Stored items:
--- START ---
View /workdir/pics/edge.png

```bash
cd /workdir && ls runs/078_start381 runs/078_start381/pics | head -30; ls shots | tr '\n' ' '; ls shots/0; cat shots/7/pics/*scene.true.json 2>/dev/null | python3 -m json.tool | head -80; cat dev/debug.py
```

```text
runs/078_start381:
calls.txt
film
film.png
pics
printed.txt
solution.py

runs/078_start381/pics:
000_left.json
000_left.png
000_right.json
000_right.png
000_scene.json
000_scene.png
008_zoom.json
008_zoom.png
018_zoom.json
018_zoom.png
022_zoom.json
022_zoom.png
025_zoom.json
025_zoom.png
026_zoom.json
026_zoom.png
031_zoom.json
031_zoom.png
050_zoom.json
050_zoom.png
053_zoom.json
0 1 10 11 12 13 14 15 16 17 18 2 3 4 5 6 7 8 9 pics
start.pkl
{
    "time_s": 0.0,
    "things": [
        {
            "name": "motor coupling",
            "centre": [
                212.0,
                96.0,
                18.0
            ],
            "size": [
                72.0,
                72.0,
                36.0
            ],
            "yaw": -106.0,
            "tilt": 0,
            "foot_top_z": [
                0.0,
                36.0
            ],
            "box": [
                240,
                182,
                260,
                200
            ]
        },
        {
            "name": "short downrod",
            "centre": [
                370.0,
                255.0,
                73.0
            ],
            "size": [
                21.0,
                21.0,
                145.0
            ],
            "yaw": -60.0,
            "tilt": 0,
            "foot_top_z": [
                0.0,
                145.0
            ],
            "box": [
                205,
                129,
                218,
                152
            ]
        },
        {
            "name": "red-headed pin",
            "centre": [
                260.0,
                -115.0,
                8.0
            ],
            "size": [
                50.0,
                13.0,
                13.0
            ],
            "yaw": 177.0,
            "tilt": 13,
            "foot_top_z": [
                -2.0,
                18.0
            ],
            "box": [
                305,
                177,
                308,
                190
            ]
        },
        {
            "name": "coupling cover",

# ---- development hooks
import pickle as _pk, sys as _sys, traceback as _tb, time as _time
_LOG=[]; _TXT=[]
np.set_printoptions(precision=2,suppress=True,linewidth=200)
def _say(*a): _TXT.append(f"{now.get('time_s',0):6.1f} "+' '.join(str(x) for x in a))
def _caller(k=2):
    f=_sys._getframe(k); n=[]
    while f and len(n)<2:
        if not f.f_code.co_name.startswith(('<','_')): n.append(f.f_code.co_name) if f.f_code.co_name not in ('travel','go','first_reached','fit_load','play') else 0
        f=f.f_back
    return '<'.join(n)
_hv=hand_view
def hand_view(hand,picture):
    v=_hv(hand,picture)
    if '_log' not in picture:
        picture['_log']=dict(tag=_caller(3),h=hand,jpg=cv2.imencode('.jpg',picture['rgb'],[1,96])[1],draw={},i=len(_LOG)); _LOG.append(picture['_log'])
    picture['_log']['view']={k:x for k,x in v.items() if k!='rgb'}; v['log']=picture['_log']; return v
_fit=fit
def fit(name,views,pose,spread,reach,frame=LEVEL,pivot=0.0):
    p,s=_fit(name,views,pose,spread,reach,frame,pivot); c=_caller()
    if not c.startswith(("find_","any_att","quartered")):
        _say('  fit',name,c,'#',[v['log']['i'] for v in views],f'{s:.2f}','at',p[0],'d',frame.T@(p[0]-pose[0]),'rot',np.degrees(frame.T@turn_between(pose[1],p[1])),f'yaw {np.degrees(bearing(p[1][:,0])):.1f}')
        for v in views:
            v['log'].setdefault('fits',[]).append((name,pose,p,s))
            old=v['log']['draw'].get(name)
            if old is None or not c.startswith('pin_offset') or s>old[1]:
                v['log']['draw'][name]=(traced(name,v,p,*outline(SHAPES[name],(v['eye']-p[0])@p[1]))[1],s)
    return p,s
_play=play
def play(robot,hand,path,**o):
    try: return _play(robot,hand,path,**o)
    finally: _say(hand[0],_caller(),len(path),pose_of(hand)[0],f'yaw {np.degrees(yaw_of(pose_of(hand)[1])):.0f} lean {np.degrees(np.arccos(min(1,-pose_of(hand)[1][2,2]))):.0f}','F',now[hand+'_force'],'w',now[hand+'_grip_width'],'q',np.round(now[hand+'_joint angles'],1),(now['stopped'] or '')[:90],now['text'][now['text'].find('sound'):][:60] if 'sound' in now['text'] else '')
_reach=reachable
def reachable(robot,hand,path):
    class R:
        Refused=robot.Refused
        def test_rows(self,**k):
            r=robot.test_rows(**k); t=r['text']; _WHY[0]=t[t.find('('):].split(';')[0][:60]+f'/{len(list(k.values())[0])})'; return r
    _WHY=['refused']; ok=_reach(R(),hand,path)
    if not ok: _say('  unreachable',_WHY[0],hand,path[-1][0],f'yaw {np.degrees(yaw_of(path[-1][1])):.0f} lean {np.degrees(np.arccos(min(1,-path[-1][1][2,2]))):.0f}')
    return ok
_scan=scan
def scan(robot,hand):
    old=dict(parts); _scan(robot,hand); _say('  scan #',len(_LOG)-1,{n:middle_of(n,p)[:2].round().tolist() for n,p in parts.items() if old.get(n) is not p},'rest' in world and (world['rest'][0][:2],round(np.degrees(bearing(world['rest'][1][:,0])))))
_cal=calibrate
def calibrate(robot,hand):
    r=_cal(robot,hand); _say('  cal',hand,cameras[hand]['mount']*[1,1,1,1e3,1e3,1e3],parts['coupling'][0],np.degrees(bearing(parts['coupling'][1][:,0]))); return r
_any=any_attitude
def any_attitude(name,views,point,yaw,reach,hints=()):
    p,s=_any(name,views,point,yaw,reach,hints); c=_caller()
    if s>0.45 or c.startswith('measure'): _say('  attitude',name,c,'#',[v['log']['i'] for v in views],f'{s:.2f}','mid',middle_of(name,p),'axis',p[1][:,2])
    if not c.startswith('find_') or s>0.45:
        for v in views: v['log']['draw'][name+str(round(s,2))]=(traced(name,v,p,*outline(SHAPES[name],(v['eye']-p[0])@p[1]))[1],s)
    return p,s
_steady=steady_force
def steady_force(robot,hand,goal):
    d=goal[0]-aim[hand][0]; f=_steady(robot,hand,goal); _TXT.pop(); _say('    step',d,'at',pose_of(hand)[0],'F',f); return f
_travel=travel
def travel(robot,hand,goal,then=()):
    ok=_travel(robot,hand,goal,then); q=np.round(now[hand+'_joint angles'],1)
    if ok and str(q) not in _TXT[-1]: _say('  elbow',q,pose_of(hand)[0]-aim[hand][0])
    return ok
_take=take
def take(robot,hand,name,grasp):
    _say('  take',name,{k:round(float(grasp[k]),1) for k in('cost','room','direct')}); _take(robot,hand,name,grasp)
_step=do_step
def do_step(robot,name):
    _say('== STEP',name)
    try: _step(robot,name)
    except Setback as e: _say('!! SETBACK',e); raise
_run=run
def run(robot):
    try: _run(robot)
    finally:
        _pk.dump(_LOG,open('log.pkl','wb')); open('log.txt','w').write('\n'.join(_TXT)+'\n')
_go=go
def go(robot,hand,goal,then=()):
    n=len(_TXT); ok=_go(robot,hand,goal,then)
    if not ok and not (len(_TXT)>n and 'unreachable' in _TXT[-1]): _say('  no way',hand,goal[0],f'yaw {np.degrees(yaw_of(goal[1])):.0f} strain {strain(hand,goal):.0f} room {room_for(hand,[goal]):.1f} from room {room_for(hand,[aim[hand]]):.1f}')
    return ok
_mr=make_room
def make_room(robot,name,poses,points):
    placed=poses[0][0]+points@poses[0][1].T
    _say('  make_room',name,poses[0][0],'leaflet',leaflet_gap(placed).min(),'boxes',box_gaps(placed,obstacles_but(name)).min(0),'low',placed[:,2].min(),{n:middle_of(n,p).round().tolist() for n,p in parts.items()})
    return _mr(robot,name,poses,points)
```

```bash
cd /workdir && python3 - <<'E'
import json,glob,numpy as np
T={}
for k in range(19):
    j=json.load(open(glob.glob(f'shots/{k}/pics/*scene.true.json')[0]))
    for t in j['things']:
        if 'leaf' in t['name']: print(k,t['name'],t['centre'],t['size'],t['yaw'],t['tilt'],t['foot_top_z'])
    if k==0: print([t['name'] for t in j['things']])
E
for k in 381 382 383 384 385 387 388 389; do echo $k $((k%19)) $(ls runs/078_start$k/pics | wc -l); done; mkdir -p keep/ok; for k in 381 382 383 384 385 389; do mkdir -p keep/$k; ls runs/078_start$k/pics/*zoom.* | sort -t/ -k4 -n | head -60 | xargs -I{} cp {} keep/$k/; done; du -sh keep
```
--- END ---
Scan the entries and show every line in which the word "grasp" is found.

def take(robot,hand,name,grasp):
    _say('  take',name,{k:round(float(grasp[k]),1) for k in('cost','room','direct')}); _take(robot,hand,name,grasp)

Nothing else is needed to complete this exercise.